Artinya: “Wahai orang-orang yang beriman, hindarilah banyak prasangka, karena sesungguhnya sebagian dari prasangka itu dosa." (QS. Al-Ḥujurât/49: 12).

Dalam sebuah hadits yang diriwayatkan Abu Hurairah, Nabi Muhammad SAW bersabda:

 إِيَّاكُمْ وَالظَّنَّ فَإِنَّ الظَّنَّ أَكْذَبُ الْحَدِيثِ (متفق عليه)

Artinya: “Jauhkan dirimu dari prasangka, karena prasangka adalah perkataan yang paling bohong” (HR.Bukhari Muslim).

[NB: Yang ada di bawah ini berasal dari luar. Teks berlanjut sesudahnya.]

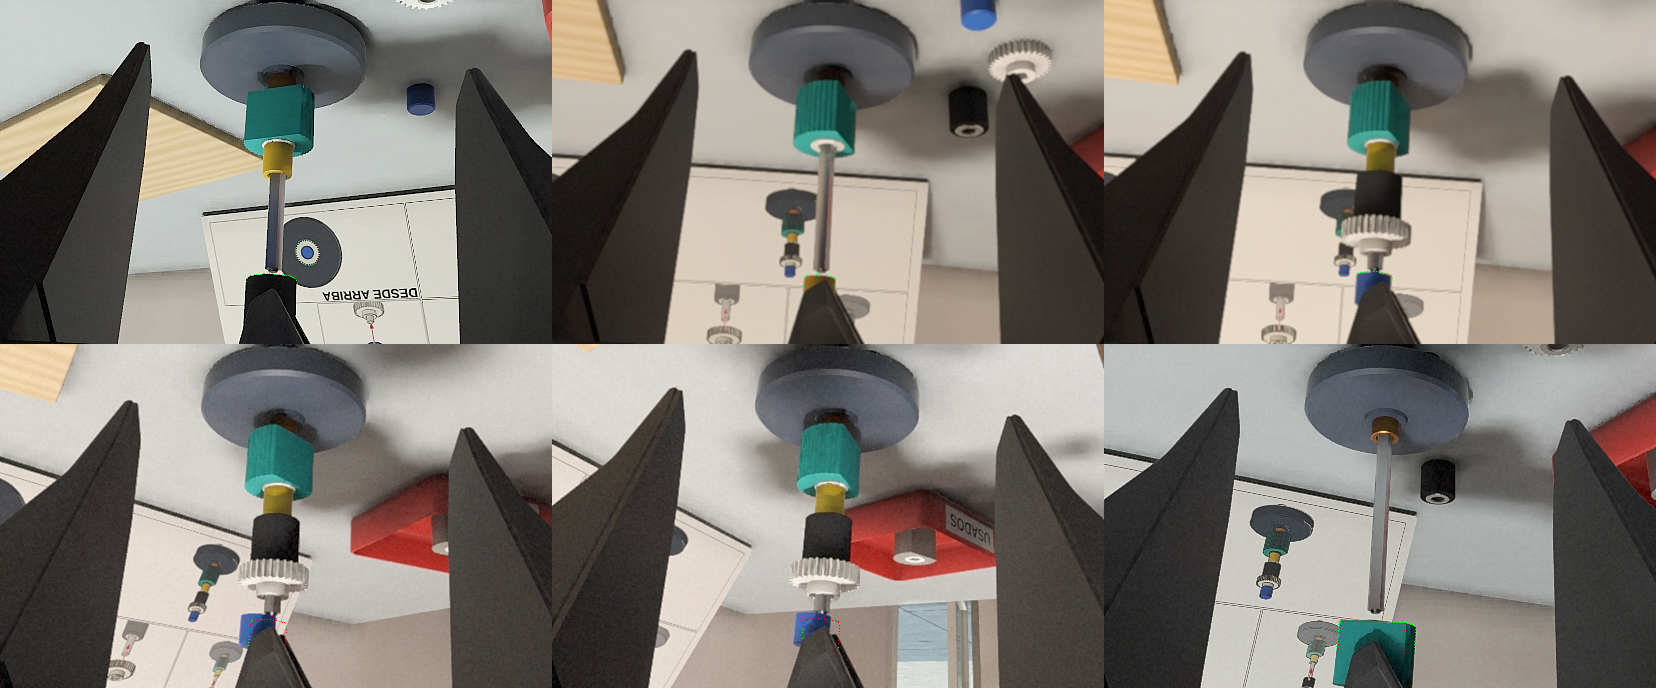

Bahkan, terhadap orang yang jelas menyimpang sekali pun, caci maki tidak boleh dilakukan. Dalam menafsirkan firman Allah SWT, Syaikh Ibn Zaid berkata:

 لاَ يَسْخَرْ مَنْ سَتَرَ اللهُ عَلَيْهِ ذُنُوْبَهُ مِمَنْ كَشَفَهُ اللهُ، فَلَعَلَّ إِظْهَارُ ذُنُوْبِهِ فِي الدُّنْيَا خَيْرٌ لَهُ فِي اْلآخِرَةِ.

Artinya: “Janganlah orang yang telah ditutupi dosanya oleh Allah SWT mengolok-olok orang yang telah dibuka dosanya oleh Allah SWT. Boleh jadi terbukanya dosanya di dunia lebih baik baginya daripada terbuka dosanya di akhirat,” (Al-Qurthubi, Al-Jami` li Ahkami Al-Quran, Tahqiq Hisyam Samir Al-Bukhori, [Rayadh: Dar `Alami Al-Kutub, 1423 H/ 2003 M], vol. XVI, hal. 325).